Build an Encrypted Messaging App for Android

In this tutorial, we'll build an encrypted chat/messaging example app for Android. To do this, we will combine the Stream Chat Platform and Virgil Security. Stream and Virgil make it easy to build a solution with excellent security by combining all of the features you would expect as a developer when creating a messaging app.

These two services allow developers to integrate chat that is zero knowledge to your backend or Stream. The example app embeds Virgil Security's eThree Kit – a secure encrypted messaging platform – with Stream Chat's Android components.

Note that all source code for this example Android app is available on GitHub. Additionally, before jumping into this tutorial, I recommend checking out our Android in-app messaging tutorial, which will walk you through how to implement Stream Chat from a high-level overview.

What Is End-To-End Encrypted Messaging?

End-to-end encrypted messaging means that the users within that specific chat can only read messages sent between two people. To enable this, the messages that are sent are encrypted before leaving a user's device, and can only be decrypted by the intended recipient (end-user).

Virgil Security is a vendor that allows developers to create end-to-end encryption via public/private key technology through the use of their robust and secure encrypted messaging service. With Virgil's Android SDK, developers can securely create, store, and provide robust end-to-end encryption.

During this tutorial, we will learn how to build a Stream Chat app that uses Virgil's encryption/decryption platform to prevent anyone except the intended parties from reading messages. No one in your company, nor any cloud provider you use, can read these messages. In essence, even if a malicious person gained access to the database containing the messages, that person would only see encrypted text, called ciphertext.

Building an Encrypted Chat Messaging Application

To build this app, we'll mostly rely on two libraries, Stream Chat Android and Virgil Security for Kotlin. Our outcome will encrypt text on the device before sending a message. Decryption and verification will both happen in the receiver's device. Stream's Messaging API will only see ciphertext, ensuring our user's data is never seen by anyone else, including us.

To accomplish this, the app performs the following steps:

  1. A user authenticates with your backend.
  2. The user's app requests a Stream auth token and API key from the backend. The Android app creates a Stream Chat Client for that user.
  3. The user's app requests a Virgil auth token from the backend and registers with Virgil. This generates their private and public key. The private key is stored locally, and the public key is stored in Virgil.
  4. Once the user decides who they want to chat with the app creates and joins a Stream Chat Channel.
  5. The app asks Virgil for the receiver's public key.
  6. The user types a message and sends it to Stream. Before sending, the app passes the receiver's public key to Virgil to encrypt the message. The message is relayed through Stream Chat to the receiver. Stream receives ciphertext, meaning they can never see the original message.
  7. The receiving user decrypts the sent message using Virgil. When the message is received, app decrypts the message using the Virgil and this is passed along to Stream's UI components. Virgil verifies the message is authentic by using the sender's public key.

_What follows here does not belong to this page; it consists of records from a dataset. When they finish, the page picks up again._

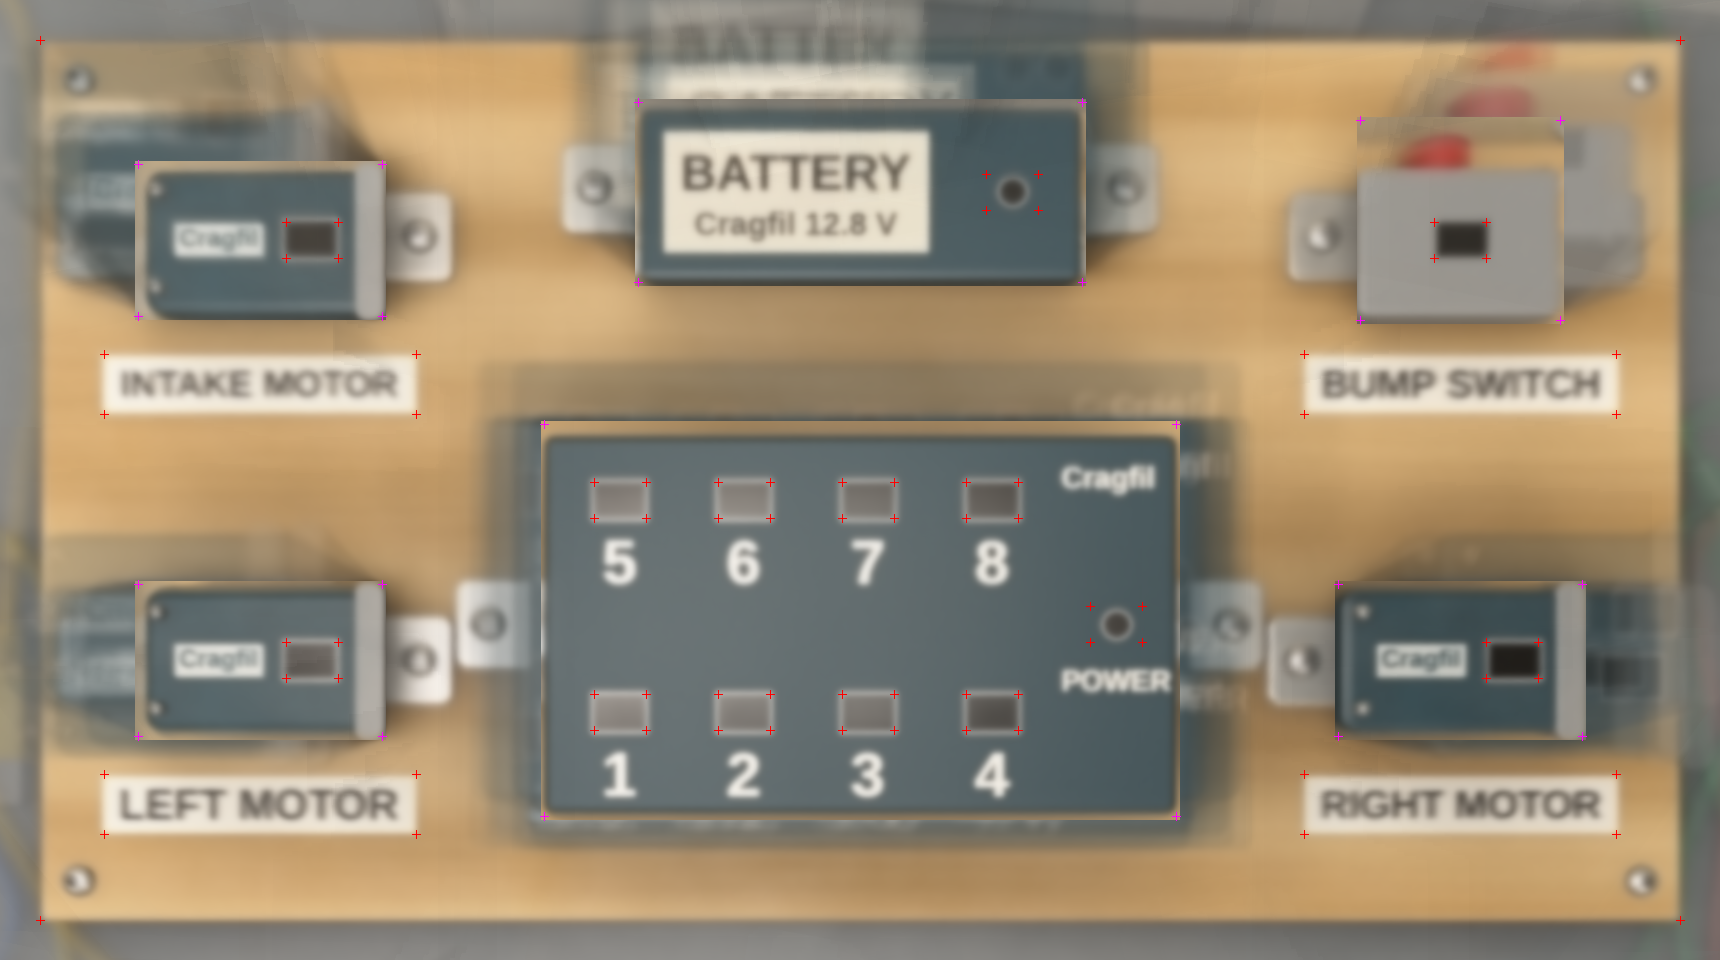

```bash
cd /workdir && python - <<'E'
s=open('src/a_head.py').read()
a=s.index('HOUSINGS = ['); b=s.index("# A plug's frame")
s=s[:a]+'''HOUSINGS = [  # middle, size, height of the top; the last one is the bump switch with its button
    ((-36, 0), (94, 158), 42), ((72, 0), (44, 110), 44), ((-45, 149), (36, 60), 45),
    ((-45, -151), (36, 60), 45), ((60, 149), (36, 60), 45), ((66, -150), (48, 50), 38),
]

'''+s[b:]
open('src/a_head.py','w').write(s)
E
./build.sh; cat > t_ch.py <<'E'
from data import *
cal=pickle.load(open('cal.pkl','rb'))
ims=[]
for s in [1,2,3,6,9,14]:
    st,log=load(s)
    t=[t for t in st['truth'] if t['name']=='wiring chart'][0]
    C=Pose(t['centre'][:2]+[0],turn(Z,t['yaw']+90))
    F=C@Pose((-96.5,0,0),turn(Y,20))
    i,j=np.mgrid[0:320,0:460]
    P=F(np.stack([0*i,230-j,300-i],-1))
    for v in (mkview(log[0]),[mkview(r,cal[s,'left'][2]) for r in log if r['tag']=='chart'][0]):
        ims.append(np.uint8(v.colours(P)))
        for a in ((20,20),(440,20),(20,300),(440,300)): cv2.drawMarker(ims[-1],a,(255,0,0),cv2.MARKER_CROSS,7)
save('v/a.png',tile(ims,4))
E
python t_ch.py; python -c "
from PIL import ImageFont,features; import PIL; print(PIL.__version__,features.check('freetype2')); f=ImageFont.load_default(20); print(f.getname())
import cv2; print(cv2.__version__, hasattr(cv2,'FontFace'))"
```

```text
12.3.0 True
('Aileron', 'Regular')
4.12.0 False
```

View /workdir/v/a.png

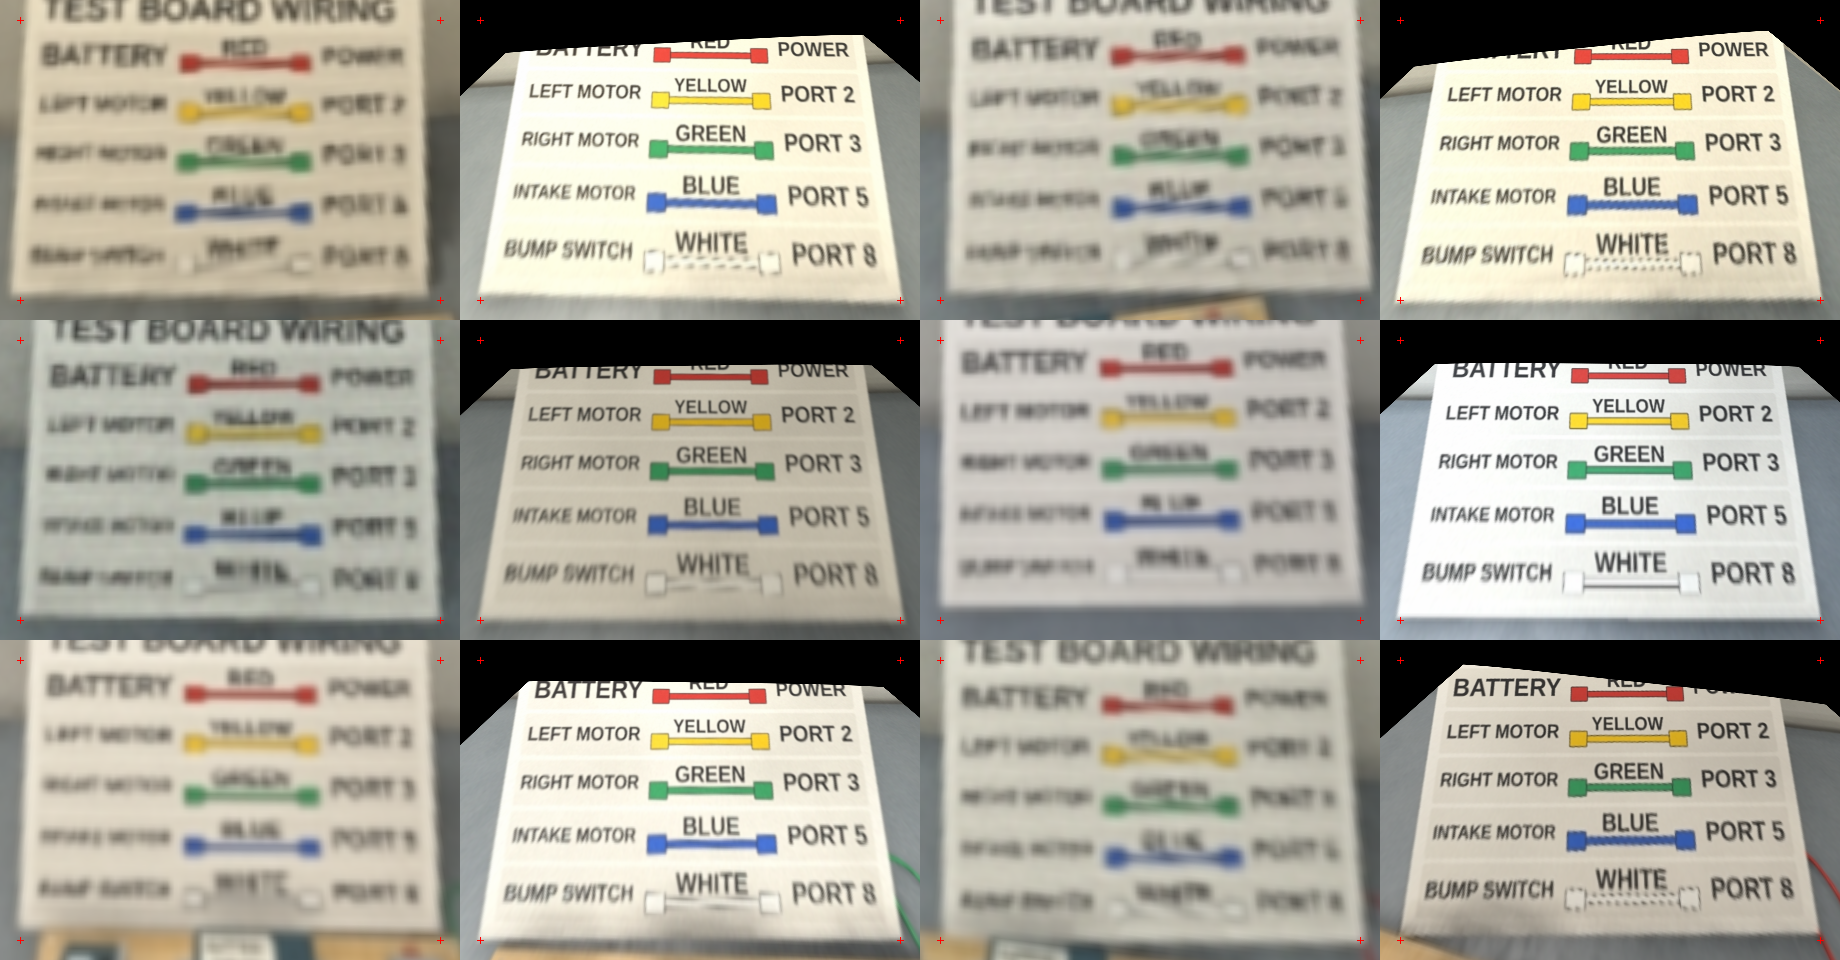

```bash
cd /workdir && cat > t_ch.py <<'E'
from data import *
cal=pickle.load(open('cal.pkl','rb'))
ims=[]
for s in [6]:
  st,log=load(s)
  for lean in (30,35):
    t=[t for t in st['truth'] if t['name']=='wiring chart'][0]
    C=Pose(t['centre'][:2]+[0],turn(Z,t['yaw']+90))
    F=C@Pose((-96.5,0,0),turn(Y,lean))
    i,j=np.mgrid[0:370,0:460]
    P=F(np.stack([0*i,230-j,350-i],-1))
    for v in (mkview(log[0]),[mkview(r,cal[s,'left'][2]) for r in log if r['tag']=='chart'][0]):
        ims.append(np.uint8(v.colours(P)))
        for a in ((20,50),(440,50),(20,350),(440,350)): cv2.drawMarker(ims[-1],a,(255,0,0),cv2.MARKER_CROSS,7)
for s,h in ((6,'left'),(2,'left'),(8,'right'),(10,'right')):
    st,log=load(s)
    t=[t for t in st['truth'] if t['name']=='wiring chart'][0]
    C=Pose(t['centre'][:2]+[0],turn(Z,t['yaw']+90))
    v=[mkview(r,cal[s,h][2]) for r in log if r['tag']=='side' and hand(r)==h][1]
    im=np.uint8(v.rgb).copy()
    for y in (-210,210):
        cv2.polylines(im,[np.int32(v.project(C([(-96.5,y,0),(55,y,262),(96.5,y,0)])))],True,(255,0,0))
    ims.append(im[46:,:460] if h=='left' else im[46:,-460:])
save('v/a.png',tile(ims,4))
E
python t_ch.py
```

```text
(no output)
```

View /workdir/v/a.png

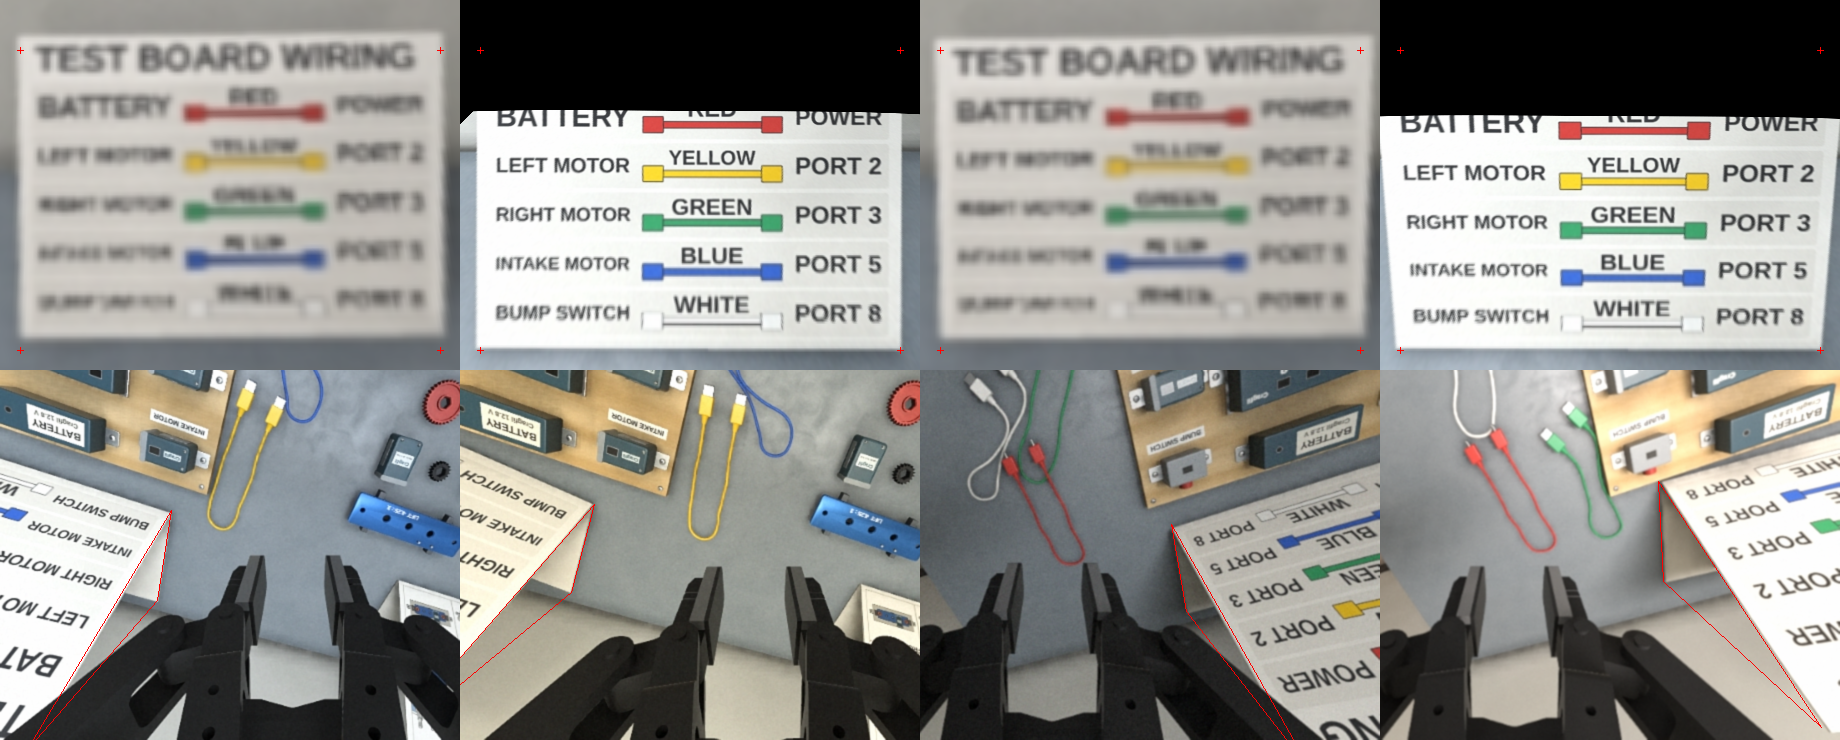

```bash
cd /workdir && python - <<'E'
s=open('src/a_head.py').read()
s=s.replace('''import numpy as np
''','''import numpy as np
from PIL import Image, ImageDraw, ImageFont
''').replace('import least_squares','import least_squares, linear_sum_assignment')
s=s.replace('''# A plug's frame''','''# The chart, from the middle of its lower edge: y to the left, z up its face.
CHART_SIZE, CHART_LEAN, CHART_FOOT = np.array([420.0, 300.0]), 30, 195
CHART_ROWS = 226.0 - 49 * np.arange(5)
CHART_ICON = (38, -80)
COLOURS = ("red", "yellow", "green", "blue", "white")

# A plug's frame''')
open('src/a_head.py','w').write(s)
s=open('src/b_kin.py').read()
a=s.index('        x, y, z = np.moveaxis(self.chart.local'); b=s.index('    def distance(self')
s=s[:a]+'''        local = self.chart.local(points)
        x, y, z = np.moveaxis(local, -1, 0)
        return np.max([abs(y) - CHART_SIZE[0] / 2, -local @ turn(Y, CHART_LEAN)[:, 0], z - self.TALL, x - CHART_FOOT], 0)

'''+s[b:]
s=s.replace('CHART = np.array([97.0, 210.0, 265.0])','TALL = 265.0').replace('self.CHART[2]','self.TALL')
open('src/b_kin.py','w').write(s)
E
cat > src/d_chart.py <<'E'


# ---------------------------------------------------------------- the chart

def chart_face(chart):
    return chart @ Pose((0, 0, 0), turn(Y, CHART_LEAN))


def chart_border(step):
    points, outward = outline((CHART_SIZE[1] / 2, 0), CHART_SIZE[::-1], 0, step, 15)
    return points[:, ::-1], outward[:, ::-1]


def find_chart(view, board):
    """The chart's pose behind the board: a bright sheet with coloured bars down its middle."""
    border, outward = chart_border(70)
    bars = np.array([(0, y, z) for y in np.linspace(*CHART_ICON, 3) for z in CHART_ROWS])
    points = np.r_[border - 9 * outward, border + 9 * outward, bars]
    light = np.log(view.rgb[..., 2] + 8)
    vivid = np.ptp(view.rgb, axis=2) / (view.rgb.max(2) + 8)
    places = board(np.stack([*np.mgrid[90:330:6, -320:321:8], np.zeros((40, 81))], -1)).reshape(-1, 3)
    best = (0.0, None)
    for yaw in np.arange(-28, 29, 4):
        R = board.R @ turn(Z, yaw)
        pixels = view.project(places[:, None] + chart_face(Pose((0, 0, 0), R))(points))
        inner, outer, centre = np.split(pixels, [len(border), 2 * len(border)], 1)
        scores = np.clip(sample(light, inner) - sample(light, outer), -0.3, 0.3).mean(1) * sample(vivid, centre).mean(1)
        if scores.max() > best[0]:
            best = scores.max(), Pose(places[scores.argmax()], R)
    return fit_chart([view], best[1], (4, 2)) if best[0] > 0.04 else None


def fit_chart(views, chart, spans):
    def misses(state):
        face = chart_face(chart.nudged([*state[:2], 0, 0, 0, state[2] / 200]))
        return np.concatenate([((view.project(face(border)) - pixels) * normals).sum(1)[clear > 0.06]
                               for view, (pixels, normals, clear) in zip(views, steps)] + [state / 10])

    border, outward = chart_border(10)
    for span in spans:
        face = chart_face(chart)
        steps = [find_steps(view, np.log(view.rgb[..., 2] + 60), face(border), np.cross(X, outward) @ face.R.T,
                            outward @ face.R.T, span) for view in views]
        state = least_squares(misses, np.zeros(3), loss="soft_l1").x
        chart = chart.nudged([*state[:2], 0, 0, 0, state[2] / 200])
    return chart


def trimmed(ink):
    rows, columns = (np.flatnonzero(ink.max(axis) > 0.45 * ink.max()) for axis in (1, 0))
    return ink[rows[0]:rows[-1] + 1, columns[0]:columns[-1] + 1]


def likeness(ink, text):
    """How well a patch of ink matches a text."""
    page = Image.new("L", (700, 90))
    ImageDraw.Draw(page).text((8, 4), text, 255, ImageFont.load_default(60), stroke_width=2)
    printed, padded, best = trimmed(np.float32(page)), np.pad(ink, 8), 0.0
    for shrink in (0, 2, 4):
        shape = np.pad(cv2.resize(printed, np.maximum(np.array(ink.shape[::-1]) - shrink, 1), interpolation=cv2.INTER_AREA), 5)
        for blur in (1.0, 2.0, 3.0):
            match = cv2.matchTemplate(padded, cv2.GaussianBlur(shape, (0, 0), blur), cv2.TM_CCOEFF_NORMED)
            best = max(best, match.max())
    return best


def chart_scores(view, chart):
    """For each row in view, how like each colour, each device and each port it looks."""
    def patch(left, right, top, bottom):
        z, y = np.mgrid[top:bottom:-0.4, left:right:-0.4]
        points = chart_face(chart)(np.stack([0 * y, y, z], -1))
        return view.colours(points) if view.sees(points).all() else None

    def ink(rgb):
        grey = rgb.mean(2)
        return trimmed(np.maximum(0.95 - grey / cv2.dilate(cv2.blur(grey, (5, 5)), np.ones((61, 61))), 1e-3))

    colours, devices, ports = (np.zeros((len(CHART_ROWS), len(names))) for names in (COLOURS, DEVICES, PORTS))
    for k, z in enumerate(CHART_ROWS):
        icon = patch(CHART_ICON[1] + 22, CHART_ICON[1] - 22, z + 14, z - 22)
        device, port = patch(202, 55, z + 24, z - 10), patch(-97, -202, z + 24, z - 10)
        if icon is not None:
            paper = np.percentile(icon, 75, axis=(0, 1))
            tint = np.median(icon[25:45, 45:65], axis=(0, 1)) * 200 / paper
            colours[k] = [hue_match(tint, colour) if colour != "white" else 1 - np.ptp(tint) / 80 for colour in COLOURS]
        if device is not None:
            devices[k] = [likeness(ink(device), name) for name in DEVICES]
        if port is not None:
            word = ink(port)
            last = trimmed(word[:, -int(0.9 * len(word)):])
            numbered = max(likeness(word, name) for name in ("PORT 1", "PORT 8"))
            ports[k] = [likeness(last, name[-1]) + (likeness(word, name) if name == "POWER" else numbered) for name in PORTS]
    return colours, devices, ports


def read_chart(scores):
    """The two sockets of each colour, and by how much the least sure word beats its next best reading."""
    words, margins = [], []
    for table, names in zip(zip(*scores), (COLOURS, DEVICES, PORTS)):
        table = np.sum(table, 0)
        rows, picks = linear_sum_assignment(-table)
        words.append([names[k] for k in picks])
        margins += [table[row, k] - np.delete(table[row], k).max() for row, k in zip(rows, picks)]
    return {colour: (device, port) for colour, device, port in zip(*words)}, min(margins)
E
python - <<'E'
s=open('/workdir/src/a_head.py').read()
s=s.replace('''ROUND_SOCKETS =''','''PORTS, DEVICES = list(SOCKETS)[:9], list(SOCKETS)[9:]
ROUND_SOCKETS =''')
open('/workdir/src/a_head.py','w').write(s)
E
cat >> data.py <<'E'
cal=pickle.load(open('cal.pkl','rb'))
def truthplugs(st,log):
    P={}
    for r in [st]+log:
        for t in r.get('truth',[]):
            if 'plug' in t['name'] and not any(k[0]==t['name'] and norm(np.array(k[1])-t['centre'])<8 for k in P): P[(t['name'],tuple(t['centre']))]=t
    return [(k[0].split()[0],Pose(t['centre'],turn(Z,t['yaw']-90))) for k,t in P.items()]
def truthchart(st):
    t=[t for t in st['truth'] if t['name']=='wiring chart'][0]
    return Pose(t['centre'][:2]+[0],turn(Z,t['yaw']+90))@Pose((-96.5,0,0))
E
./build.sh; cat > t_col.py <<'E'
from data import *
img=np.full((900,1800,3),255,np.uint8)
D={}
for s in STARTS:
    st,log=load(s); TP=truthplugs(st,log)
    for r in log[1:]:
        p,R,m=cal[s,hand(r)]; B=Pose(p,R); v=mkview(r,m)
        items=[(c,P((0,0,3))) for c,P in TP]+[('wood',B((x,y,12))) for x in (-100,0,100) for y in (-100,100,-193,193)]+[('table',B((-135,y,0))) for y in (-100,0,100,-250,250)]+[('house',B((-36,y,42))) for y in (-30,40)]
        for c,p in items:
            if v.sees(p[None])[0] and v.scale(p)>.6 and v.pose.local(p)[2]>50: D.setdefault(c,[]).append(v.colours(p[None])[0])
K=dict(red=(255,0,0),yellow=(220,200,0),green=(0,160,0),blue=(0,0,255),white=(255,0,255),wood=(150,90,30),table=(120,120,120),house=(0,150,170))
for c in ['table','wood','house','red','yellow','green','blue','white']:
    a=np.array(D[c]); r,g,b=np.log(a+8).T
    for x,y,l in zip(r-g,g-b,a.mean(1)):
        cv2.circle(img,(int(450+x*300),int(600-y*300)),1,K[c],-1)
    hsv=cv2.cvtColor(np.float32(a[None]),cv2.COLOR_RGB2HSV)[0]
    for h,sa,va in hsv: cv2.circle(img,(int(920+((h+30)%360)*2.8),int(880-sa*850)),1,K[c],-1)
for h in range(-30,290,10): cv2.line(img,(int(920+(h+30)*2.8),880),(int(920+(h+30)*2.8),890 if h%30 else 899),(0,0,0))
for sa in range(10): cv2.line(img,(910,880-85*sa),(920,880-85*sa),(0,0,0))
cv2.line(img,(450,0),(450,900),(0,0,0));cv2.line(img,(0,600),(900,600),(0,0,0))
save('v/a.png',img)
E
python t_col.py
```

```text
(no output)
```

While this looks complicated, Stream and Virgil do most of the work for us. We'll use Stream's out of the box UI components to render the chat UI and Virgil to do all of the cryptography and key management. We simply combine these services.

The code is split between the Android frontend contained in the android directory, and the Express (Node.js) backend is found in the backend directory. See the in each directory to see installing and running instructions. If you'd like to follow along with running code, make sure you get both the backend and android running before continuing.

Let's walk through and look at the important code needed for each step.


Basic knowledge of Android (Kotlin) and Node.js is required to follow this how-to tutorial.

Note that this secure messaging app is intended only to run locally on your machine, and we will not be covering how to deploy the example app to iOS or Android app stores.

We use Anko to simplify our asynchronous code. Please note this library was recently deprecated. There are also likely bugs in our async implementation. However, we chose to keep the noise to a minimum in this tutorial by leveraging Anko and keeping async simple. Please use best practices for asynchronous code.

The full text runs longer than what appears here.